One reason is that they look at the cost of assessment for the Shingo Prize and see it as something that would be “nice to have.” However, within the same circles, preparing and measuring against regulatory, certification, and work standards is essential to the business. Shouldn’t challenging for the Shingo Prize and being measured against the Shingo Model be a business imperative as well?

I postulate that it is because there is no perceived payback and that it is not mandated like regulatory standards are. It is then perceived as to “nice to have.” This is largely driven by the idea that in business, we think in terms of investment and results, in that sequence. We invest in capital projects. We analyze the costs associated, as well as the assumptions with respect to increased revenue and/or cost savings to be realized from that capital investment. We have an expected time frame in which we expect to recover the cost of the capital expenditure. We launch or install the capital investment and then closely monitor the results, determining incrementally over time whether we are on track to produce or save revenue based on the assumptions when the project was implemented.

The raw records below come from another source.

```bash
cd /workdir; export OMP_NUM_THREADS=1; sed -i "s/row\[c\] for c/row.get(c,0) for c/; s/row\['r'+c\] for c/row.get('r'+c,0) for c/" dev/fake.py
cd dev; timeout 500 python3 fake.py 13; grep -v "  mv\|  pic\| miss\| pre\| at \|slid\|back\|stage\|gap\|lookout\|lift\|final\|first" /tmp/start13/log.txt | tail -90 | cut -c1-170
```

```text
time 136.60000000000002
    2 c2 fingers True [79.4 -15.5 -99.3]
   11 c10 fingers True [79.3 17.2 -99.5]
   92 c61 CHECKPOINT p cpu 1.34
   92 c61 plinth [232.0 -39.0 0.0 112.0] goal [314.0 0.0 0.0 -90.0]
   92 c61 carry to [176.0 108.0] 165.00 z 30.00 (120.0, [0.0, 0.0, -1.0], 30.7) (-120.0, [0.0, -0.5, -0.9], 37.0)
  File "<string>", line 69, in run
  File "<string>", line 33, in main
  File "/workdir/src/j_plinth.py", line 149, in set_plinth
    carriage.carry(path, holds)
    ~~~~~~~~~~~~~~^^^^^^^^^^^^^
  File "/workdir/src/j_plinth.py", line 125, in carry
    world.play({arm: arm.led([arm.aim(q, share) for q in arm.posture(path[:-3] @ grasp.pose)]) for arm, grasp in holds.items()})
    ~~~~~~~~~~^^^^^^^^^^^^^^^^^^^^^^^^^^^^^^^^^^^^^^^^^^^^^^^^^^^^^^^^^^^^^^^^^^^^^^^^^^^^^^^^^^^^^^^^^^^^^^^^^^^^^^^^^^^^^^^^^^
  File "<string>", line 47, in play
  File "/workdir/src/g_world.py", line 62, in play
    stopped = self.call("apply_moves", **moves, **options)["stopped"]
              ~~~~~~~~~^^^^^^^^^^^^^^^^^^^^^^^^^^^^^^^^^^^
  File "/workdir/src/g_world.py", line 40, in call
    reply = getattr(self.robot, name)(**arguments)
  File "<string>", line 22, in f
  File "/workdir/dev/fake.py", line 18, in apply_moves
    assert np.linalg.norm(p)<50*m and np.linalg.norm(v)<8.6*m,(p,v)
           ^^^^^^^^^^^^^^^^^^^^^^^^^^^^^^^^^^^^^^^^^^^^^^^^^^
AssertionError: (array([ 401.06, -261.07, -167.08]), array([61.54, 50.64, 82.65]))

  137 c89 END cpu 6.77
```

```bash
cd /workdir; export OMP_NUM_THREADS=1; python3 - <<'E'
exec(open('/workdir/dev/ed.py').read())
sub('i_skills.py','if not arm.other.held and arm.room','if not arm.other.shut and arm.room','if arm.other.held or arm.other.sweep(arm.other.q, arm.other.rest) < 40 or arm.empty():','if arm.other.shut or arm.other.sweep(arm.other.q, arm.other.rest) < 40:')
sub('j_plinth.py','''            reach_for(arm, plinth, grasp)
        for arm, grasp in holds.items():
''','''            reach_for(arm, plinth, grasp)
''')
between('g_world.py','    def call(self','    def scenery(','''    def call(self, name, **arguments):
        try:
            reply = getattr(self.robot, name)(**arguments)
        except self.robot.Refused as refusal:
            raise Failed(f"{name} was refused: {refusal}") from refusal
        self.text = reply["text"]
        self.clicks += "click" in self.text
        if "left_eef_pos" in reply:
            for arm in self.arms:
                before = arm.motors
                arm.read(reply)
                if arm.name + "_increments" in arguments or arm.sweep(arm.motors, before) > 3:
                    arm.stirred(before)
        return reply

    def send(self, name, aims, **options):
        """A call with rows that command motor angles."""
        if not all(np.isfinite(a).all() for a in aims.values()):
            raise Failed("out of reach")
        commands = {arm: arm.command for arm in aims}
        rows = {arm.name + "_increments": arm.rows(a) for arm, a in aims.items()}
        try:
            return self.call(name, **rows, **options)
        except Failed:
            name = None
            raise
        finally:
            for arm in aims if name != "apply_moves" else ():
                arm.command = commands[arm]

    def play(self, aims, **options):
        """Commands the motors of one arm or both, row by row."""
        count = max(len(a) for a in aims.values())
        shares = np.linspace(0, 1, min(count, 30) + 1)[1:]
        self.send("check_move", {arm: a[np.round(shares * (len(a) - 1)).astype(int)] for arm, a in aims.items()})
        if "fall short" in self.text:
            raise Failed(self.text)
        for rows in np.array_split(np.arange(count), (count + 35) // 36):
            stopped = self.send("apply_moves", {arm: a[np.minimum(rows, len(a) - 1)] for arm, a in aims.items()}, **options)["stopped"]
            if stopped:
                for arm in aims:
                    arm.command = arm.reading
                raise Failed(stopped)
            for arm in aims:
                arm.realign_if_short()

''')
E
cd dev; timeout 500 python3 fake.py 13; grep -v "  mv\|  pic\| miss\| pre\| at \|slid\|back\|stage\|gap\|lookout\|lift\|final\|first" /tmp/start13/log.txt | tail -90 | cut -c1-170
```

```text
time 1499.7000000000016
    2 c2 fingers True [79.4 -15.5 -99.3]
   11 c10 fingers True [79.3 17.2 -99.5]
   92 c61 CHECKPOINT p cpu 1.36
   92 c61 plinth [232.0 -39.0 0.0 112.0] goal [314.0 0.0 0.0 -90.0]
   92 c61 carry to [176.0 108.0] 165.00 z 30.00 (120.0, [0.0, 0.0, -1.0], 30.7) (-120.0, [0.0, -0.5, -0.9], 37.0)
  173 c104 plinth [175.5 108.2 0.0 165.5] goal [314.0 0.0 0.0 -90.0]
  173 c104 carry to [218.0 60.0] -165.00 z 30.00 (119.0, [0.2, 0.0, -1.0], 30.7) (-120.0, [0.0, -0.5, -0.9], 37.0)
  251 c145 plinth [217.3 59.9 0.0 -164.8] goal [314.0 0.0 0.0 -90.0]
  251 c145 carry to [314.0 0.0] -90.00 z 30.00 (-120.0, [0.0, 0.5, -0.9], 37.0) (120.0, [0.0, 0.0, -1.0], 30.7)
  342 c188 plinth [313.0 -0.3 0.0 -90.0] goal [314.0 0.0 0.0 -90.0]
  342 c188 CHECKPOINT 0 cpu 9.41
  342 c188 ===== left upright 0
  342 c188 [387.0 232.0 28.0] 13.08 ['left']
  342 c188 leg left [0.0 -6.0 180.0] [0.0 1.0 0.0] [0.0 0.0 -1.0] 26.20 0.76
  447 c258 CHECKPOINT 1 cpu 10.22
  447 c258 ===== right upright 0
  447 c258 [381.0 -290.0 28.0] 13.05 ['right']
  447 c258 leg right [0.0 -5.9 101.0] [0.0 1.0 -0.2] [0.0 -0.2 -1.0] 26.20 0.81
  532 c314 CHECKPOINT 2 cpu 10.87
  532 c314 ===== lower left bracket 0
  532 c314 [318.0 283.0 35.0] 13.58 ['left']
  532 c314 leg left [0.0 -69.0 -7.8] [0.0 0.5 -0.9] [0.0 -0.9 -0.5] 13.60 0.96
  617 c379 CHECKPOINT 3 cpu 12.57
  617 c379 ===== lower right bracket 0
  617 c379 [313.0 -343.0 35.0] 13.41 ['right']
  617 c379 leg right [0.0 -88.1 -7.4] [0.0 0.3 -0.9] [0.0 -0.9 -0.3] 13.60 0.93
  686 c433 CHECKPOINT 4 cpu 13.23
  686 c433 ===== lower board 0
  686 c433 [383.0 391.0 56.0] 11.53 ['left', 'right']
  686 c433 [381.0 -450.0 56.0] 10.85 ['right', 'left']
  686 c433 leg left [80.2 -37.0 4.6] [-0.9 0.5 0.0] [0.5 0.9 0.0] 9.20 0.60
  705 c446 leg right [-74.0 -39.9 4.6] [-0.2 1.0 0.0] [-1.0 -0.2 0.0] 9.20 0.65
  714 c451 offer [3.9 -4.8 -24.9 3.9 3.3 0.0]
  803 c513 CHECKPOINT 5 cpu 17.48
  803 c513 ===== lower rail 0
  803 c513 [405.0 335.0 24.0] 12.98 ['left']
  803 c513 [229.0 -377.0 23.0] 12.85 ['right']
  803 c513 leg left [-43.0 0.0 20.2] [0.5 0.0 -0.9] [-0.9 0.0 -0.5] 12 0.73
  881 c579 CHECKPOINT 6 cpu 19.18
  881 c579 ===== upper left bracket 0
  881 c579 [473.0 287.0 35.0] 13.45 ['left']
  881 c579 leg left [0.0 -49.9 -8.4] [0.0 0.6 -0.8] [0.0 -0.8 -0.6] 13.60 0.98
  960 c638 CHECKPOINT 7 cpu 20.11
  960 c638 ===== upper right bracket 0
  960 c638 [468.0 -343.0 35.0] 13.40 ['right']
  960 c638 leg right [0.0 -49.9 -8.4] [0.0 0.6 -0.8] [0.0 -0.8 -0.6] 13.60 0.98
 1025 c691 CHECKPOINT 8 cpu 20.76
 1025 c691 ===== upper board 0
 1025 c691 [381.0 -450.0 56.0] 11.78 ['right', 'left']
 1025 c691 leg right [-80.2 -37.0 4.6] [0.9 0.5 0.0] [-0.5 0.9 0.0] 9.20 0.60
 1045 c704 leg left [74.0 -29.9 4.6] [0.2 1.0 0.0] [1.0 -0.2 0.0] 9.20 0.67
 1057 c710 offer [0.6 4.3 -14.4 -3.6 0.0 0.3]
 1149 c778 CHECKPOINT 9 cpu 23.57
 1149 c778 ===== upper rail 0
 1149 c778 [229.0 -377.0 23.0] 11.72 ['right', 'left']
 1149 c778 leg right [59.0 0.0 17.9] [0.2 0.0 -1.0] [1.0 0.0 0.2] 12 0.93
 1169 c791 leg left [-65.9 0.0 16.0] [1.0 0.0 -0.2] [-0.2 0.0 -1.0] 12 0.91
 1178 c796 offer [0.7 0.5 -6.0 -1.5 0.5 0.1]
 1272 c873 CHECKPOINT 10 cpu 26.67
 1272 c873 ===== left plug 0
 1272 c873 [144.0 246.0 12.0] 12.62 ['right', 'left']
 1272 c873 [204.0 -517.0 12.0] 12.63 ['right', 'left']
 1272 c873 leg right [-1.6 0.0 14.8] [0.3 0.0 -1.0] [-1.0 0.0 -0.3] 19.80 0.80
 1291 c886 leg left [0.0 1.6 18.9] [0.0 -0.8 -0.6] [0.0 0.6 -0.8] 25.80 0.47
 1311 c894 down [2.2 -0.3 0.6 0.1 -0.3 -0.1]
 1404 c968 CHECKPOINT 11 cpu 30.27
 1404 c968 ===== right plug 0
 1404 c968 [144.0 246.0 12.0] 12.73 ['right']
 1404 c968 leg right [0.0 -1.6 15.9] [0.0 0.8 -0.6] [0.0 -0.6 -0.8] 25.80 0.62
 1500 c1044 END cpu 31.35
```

Organizational excellence is different because the savings and revenue results are incrementally built and established up front. With operational discipline and through the insight of executives, managers, and team members and their engagement with the Shingo Model over time, organizational excellence ensues. The Shingo Institute has thirty-two years of data showing the significant reductions to cost and contributions to profitability that come through organizations that embrace the Shingo Model. But the results come before the investment is being measured against the Shingo Model. Costs have already been reduced. Revenue and profits have already increased. An assessment for the Shingo Prize, unlike other standards, validates rather than assumes. This is a significant difference from any other standard that organizations are familiar with.

Not until leaders see organizational excellence from this perspective will they truly understand the value of organizational excellence that is honestly and openly placed against a recognized standard, the Shingo Model and the Shingo Prize, to be measured and assessed. Standards are easily understood for regulation, certification, and work. It is time now that standards are recognized for organizational excellence as well.